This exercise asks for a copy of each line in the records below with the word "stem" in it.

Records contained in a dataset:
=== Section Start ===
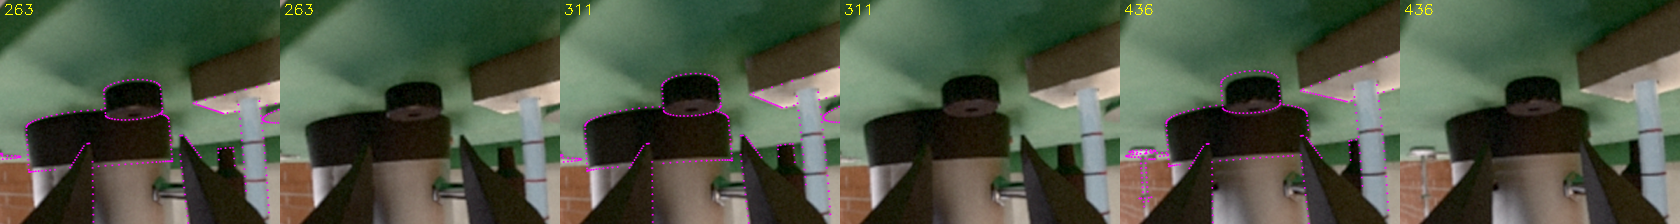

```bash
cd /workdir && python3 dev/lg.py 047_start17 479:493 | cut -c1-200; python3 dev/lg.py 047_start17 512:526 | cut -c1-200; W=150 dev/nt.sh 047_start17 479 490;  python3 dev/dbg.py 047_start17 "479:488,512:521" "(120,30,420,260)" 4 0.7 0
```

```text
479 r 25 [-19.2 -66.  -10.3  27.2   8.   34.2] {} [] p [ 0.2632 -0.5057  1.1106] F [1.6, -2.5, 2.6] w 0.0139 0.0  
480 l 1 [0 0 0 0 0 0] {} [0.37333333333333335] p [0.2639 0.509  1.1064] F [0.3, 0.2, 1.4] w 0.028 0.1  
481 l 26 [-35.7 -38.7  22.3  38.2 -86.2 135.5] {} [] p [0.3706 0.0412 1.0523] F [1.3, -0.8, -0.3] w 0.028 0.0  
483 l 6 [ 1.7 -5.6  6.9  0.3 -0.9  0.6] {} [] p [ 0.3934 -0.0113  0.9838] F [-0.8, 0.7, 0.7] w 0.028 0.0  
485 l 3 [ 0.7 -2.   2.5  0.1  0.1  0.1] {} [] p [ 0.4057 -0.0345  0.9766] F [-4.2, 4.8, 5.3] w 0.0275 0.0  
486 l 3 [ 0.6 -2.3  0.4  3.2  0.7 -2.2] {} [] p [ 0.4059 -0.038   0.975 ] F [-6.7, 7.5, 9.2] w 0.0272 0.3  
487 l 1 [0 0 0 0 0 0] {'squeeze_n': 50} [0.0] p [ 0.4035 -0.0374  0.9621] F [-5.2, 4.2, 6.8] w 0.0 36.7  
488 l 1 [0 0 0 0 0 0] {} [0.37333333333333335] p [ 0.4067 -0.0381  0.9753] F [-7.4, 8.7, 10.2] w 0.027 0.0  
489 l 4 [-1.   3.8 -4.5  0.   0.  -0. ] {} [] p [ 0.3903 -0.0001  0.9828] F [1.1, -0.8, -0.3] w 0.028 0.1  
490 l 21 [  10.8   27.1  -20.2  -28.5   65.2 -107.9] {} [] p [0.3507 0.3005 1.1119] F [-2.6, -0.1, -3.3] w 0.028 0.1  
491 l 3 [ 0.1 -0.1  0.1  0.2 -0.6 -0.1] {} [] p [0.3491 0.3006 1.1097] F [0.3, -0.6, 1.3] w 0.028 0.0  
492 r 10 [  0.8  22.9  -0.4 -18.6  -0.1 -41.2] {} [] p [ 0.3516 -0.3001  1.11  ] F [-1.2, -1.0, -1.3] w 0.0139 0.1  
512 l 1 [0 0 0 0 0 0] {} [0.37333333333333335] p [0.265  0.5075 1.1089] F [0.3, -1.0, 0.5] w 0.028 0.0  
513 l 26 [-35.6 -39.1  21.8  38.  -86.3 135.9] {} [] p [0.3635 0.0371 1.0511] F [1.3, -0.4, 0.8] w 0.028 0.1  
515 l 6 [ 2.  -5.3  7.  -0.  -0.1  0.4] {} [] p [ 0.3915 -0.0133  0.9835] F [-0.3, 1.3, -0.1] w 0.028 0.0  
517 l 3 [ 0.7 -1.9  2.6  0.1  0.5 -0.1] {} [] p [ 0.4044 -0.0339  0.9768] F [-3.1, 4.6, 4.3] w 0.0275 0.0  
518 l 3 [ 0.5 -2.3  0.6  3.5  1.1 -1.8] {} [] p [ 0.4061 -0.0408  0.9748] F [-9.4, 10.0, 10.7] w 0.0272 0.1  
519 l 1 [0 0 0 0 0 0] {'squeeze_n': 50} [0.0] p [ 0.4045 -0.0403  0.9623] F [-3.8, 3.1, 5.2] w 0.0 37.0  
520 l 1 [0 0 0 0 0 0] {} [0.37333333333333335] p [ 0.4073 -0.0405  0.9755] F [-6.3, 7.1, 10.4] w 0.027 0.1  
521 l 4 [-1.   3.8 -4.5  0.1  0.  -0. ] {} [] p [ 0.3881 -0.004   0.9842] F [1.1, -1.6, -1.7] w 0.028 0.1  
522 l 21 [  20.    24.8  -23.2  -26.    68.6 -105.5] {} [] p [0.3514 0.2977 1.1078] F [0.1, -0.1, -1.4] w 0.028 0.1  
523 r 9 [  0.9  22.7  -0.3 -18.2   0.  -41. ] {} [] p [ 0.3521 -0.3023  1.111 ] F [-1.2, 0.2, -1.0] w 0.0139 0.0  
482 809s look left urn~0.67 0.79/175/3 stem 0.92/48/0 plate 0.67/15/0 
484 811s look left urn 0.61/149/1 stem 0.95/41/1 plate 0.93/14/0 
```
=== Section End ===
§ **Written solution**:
482 809s look left urn~0.67 0.79/175/3 stem 0.92/48/0 plate 0.67/15/0 
484 811s look left urn 0.61/149/1 stem 0.95/41/1 plate 0.93/14/0 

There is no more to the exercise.